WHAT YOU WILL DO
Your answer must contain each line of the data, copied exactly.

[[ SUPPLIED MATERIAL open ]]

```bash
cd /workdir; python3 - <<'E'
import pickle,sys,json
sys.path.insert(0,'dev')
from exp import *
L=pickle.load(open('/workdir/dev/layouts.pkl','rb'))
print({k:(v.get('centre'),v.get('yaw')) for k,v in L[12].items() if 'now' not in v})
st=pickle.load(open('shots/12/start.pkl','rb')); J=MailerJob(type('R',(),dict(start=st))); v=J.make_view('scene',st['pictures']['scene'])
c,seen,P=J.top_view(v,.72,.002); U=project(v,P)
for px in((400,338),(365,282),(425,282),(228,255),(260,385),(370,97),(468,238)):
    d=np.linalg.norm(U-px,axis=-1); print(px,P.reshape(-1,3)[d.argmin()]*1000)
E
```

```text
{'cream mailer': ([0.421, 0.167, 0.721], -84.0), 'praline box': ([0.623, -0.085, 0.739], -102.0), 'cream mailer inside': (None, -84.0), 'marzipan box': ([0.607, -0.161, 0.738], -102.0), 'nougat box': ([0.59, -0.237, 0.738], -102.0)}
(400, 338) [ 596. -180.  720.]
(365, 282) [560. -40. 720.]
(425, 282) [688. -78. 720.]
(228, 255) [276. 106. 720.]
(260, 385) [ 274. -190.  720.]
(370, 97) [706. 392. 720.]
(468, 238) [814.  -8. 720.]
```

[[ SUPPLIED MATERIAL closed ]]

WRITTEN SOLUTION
```bash
cd /workdir; python3 - <<'E'
import pickle,sys,json
sys.path.insert(0,'dev')
from exp import *
L=pickle.load(open('/workdir/dev/layouts.pkl','rb'))
print({k:(v.get('centre'),v.get('yaw')) for k,v in L[12].items() if 'now' not in v})
st=pickle.load(open('shots/12/start.pkl','rb')); J=MailerJob(type('R',(),dict(start=st))); v=J.make_view('scene',st['pictures']['scene'])
c,seen,P=J.top_view(v,.72,.002); U=project(v,P)
for px in((400,338),(365,282),(425,282),(228,255),(260,385),(370,97),(468,238)):
    d=np.linalg.norm(U-px,axis=-1); print(px,P.reshape(-1,3)[d.argmin()]*1000)
E
```

```text
{'cream mailer': ([0.421, 0.167, 0.721], -84.0), 'praline box': ([0.623, -0.085, 0.739], -102.0), 'cream mailer inside': (None, -84.0), 'marzipan box': ([0.607, -0.161, 0.738], -102.0), 'nougat box': ([0.59, -0.237, 0.738], -102.0)}
(400, 338) [ 596. -180.  720.]
(365, 282) [560. -40. 720.]
(425, 282) [688. -78. 720.]
(228, 255) [276. 106. 720.]
(260, 385) [ 274. -190.  720.]
(370, 97) [706. 392. 720.]
(468, 238) [814.  -8. 720.]
```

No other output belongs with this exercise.